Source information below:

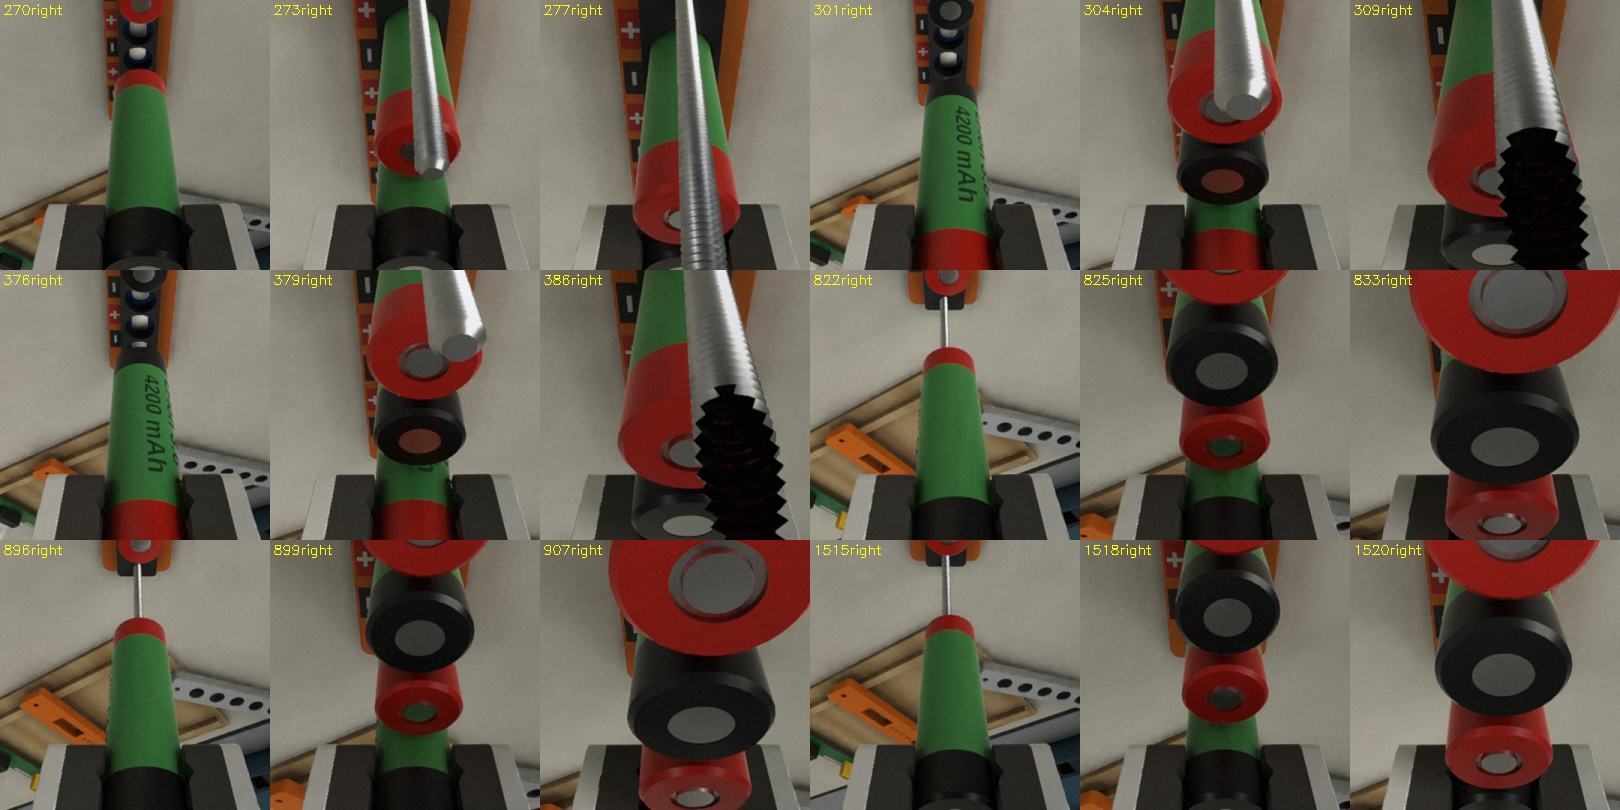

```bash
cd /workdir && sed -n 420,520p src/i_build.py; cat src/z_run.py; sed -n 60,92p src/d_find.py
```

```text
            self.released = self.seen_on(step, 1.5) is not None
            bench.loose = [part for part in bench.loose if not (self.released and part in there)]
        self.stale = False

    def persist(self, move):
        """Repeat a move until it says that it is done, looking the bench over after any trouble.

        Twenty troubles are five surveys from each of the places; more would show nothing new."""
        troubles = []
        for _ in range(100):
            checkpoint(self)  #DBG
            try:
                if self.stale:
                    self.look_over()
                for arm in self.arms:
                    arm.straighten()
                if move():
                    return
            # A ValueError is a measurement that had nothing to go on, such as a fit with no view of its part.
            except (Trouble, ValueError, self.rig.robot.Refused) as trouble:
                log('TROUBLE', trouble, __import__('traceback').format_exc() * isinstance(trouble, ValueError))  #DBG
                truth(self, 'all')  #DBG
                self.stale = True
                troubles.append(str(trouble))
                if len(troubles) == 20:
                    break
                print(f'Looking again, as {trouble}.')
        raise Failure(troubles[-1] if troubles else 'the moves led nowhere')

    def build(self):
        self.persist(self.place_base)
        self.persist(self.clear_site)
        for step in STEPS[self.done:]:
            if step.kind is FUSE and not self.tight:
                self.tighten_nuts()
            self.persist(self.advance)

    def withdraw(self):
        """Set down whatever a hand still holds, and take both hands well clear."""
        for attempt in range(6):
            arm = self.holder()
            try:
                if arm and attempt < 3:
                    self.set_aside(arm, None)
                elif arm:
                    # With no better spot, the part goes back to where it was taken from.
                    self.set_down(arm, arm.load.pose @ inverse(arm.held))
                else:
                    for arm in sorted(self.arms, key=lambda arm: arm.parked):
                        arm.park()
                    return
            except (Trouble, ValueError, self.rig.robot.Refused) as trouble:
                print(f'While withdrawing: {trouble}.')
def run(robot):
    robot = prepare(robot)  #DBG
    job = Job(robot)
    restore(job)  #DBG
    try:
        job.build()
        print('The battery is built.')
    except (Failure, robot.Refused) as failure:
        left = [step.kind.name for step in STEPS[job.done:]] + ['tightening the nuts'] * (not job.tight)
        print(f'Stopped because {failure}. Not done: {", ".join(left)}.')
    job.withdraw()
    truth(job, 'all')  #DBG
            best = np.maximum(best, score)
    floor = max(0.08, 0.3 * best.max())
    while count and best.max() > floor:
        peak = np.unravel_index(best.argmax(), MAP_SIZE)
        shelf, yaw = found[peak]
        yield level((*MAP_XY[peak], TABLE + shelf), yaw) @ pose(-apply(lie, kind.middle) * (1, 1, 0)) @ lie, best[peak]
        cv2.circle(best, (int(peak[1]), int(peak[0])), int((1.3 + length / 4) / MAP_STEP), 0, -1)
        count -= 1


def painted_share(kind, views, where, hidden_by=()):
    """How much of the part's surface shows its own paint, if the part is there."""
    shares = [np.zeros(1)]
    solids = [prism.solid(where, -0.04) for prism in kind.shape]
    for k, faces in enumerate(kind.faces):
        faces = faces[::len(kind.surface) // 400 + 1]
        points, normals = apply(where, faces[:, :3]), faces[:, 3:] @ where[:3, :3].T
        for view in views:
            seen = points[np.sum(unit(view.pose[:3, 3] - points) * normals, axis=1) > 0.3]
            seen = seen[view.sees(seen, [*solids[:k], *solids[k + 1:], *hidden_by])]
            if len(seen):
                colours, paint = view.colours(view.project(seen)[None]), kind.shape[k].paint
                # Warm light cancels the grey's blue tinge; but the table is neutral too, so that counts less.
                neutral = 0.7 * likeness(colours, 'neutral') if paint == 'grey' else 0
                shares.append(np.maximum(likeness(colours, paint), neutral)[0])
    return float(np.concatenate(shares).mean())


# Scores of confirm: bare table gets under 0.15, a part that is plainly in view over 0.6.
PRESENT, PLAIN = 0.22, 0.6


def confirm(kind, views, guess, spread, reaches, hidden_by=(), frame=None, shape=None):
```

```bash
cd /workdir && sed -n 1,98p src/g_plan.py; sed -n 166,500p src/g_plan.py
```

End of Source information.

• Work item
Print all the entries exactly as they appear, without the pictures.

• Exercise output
```bash
cd /workdir && sed -n 420,520p src/i_build.py; cat src/z_run.py; sed -n 60,92p src/d_find.py
```

```text
            self.released = self.seen_on(step, 1.5) is not None
            bench.loose = [part for part in bench.loose if not (self.released and part in there)]
        self.stale = False

    def persist(self, move):
        """Repeat a move until it says that it is done, looking the bench over after any trouble.

        Twenty troubles are five surveys from each of the places; more would show nothing new."""
        troubles = []
        for _ in range(100):
            checkpoint(self)  #DBG
            try:
                if self.stale:
                    self.look_over()
                for arm in self.arms:
                    arm.straighten()
                if move():
                    return
            # A ValueError is a measurement that had nothing to go on, such as a fit with no view of its part.
            except (Trouble, ValueError, self.rig.robot.Refused) as trouble:
                log('TROUBLE', trouble, __import__('traceback').format_exc() * isinstance(trouble, ValueError))  #DBG
                truth(self, 'all')  #DBG
                self.stale = True
                troubles.append(str(trouble))
                if len(troubles) == 20:
                    break
                print(f'Looking again, as {trouble}.')
        raise Failure(troubles[-1] if troubles else 'the moves led nowhere')

    def build(self):
        self.persist(self.place_base)
        self.persist(self.clear_site)
        for step in STEPS[self.done:]:
            if step.kind is FUSE and not self.tight:
                self.tighten_nuts()
            self.persist(self.advance)

    def withdraw(self):
        """Set down whatever a hand still holds, and take both hands well clear."""
        for attempt in range(6):
            arm = self.holder()
            try:
                if arm and attempt < 3:
                    self.set_aside(arm, None)
                elif arm:
                    # With no better spot, the part goes back to where it was taken from.
                    self.set_down(arm, arm.load.pose @ inverse(arm.held))
                else:
                    for arm in sorted(self.arms, key=lambda arm: arm.parked):
                        arm.park()
                    return
            except (Trouble, ValueError, self.rig.robot.Refused) as trouble:
                print(f'While withdrawing: {trouble}.')
def run(robot):
    robot = prepare(robot)  #DBG
    job = Job(robot)
    restore(job)  #DBG
    try:
        job.build()
        print('The battery is built.')
    except (Failure, robot.Refused) as failure:
        left = [step.kind.name for step in STEPS[job.done:]] + ['tightening the nuts'] * (not job.tight)
        print(f'Stopped because {failure}. Not done: {", ".join(left)}.')
    job.withdraw()
    truth(job, 'all')  #DBG
            best = np.maximum(best, score)
    floor = max(0.08, 0.3 * best.max())
    while count and best.max() > floor:
        peak = np.unravel_index(best.argmax(), MAP_SIZE)
        shelf, yaw = found[peak]
        yield level((*MAP_XY[peak], TABLE + shelf), yaw) @ pose(-apply(lie, kind.middle) * (1, 1, 0)) @ lie, best[peak]
        cv2.circle(best, (int(peak[1]), int(peak[0])), int((1.3 + length / 4) / MAP_STEP), 0, -1)
        count -= 1


def painted_share(kind, views, where, hidden_by=()):
    """How much of the part's surface shows its own paint, if the part is there."""
    shares = [np.zeros(1)]
    solids = [prism.solid(where, -0.04) for prism in kind.shape]
    for k, faces in enumerate(kind.faces):
        faces = faces[::len(kind.surface) // 400 + 1]
        points, normals = apply(where, faces[:, :3]), faces[:, 3:] @ where[:3, :3].T
        for view in views:
            seen = points[np.sum(unit(view.pose[:3, 3] - points) * normals, axis=1) > 0.3]
            seen = seen[view.sees(seen, [*solids[:k], *solids[k + 1:], *hidden_by])]
            if len(seen):
                colours, paint = view.colours(view.project(seen)[None]), kind.shape[k].paint
                # Warm light cancels the grey's blue tinge; but the table is neutral too, so that counts less.
                neutral = 0.7 * likeness(colours, 'neutral') if paint == 'grey' else 0
                shares.append(np.maximum(likeness(colours, paint), neutral)[0])
    return float(np.concatenate(shares).mean())


# Scores of confirm: bare table gets under 0.15, a part that is plainly in view over 0.6.
PRESENT, PLAIN = 0.22, 0.6


def confirm(kind, views, guess, spread, reaches, hidden_by=(), frame=None, shape=None):
```

```bash
cd /workdir && sed -n 1,98p src/g_plan.py; sed -n 166,500p src/g_plan.py
```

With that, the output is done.